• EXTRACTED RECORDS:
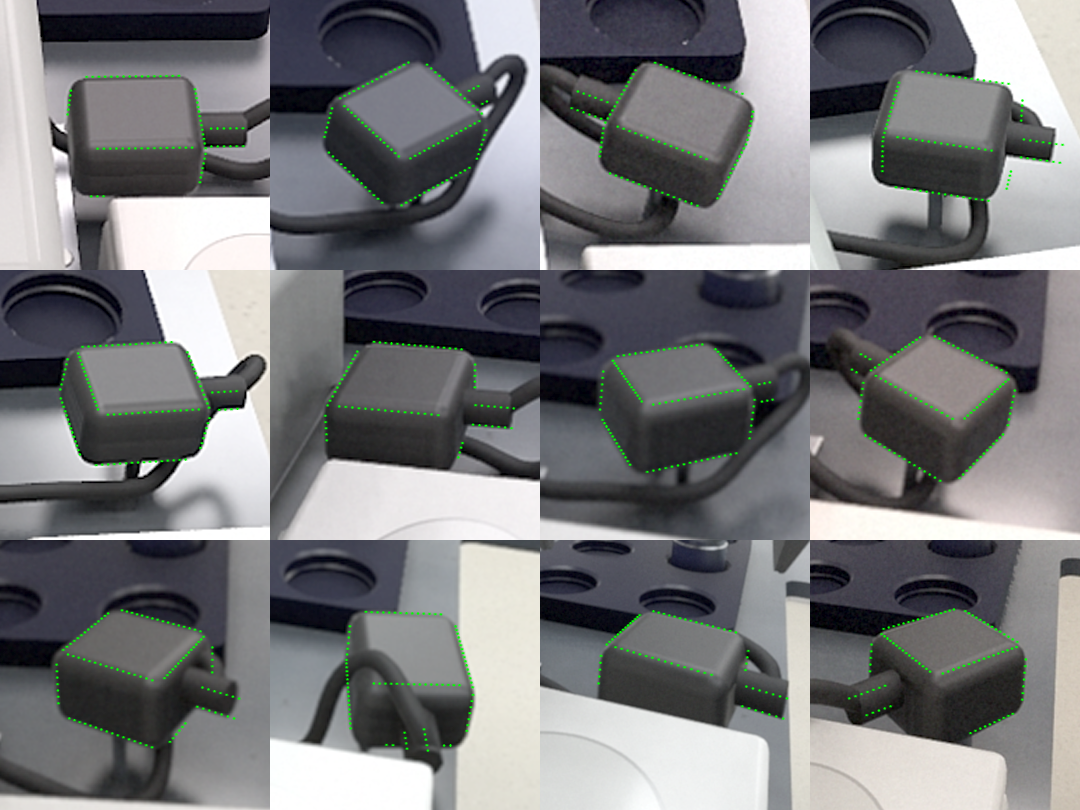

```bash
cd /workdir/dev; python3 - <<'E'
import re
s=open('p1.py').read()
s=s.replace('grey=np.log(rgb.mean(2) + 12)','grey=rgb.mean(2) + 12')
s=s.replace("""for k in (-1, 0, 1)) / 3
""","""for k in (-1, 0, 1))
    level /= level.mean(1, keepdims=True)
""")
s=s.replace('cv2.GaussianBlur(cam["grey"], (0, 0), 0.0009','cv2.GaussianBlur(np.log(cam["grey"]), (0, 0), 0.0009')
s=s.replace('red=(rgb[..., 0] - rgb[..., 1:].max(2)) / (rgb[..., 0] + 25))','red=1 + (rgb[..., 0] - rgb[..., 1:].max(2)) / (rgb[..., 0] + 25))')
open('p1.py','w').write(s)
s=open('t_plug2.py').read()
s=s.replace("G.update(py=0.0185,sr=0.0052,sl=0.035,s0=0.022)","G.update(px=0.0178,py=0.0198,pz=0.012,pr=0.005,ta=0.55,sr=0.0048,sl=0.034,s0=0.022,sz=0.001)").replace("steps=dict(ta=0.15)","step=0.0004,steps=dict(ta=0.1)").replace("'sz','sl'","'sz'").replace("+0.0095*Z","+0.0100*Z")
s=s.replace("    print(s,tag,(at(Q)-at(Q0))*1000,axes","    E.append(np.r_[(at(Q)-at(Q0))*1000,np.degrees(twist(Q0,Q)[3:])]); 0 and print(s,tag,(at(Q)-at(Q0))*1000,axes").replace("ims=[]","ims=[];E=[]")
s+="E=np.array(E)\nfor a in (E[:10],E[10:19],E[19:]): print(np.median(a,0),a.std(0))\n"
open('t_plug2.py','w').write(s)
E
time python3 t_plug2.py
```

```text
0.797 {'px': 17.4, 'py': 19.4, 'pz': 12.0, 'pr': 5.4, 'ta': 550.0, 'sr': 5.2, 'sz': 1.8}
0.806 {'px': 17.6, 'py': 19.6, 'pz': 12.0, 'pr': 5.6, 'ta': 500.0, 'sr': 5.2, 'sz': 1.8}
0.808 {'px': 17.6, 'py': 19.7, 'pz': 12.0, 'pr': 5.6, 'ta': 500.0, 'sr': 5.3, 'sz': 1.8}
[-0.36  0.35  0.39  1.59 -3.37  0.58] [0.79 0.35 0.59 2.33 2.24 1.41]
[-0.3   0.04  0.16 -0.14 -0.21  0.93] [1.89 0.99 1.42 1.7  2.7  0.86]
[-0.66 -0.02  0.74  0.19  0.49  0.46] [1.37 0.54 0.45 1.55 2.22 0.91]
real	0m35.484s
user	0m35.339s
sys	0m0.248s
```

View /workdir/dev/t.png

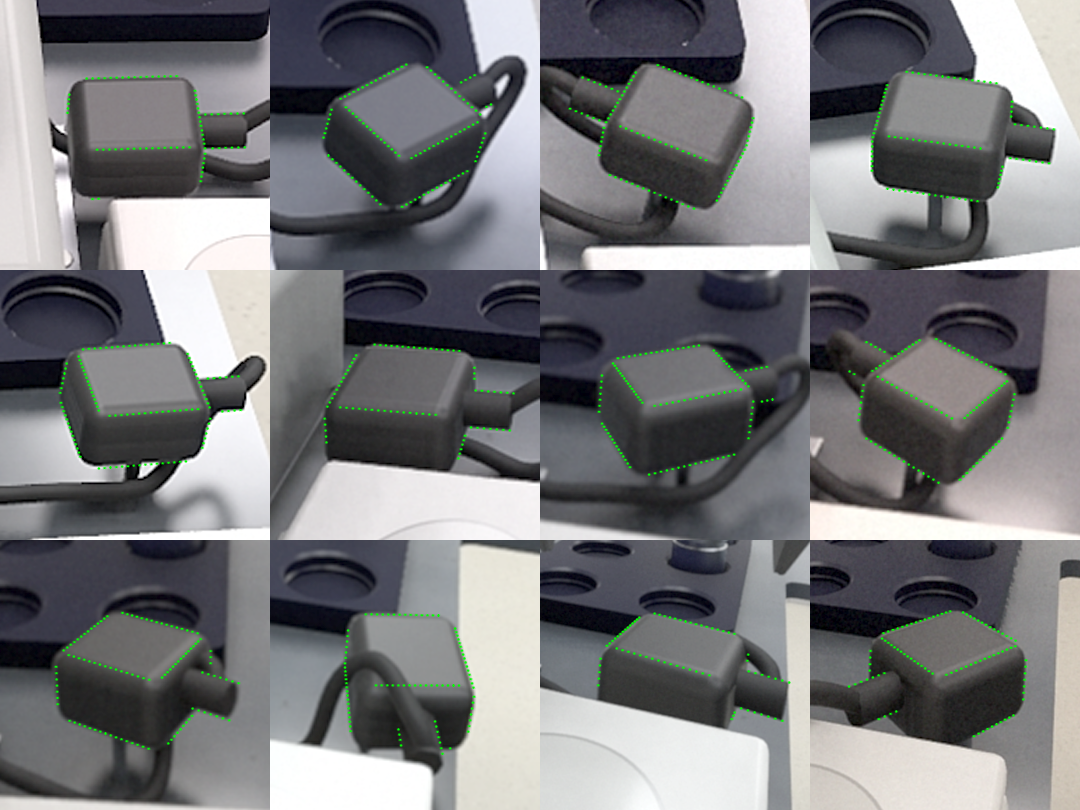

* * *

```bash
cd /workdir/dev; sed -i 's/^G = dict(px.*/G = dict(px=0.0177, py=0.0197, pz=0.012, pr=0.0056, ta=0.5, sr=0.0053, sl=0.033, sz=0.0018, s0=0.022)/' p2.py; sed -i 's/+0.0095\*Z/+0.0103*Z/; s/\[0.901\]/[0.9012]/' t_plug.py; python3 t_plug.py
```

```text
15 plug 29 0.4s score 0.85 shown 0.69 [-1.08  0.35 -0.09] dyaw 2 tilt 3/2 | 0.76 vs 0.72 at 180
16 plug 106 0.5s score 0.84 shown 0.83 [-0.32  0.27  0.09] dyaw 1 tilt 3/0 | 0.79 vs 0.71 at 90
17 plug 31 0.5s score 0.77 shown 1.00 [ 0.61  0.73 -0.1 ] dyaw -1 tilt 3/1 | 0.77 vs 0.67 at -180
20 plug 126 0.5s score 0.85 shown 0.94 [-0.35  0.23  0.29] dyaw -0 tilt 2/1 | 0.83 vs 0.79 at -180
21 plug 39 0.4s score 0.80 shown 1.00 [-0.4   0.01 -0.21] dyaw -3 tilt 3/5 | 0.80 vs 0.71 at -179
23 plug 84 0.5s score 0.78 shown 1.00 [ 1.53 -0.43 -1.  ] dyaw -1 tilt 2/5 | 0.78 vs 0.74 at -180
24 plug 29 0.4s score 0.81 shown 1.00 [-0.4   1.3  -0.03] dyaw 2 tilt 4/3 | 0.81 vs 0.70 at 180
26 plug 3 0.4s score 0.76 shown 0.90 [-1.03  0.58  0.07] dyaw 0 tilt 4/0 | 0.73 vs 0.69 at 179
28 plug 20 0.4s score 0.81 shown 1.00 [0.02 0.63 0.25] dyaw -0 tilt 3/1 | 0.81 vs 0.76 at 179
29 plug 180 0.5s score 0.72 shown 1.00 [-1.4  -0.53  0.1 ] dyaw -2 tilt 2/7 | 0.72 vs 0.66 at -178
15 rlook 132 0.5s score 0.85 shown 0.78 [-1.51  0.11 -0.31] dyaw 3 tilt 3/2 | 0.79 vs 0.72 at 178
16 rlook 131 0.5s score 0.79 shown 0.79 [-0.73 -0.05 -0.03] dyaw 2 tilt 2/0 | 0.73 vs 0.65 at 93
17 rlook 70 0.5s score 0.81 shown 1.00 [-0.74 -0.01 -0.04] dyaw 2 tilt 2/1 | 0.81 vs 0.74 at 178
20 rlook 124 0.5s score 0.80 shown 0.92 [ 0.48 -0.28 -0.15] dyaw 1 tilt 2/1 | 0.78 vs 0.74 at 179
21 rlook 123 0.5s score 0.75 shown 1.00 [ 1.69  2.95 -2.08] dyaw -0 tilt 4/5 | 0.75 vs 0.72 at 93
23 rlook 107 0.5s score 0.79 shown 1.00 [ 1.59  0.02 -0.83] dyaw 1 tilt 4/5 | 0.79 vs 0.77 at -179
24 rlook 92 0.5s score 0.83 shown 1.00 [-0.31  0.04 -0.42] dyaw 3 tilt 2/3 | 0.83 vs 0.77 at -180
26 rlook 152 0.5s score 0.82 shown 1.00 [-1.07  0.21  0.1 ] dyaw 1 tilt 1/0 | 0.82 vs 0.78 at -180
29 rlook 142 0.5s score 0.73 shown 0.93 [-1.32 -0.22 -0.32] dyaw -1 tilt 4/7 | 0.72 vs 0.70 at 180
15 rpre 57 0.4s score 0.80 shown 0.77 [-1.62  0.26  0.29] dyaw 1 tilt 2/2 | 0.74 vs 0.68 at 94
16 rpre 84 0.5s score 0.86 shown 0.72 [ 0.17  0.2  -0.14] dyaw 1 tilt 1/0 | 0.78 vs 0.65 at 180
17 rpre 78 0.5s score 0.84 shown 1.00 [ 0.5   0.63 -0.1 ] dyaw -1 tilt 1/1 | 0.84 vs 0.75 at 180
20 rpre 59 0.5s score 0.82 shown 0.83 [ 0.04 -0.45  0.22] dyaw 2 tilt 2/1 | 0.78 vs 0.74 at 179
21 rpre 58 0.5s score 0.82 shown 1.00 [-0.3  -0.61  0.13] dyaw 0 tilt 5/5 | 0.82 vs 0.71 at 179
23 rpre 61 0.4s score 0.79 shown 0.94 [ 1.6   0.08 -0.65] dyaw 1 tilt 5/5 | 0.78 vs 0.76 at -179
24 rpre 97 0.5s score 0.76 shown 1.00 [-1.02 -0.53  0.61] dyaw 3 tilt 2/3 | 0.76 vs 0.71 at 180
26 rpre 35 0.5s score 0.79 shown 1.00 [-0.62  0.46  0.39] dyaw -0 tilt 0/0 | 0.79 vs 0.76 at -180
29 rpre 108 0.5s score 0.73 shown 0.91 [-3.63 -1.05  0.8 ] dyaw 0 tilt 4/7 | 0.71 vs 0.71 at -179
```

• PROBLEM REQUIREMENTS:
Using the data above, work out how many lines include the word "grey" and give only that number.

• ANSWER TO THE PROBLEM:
2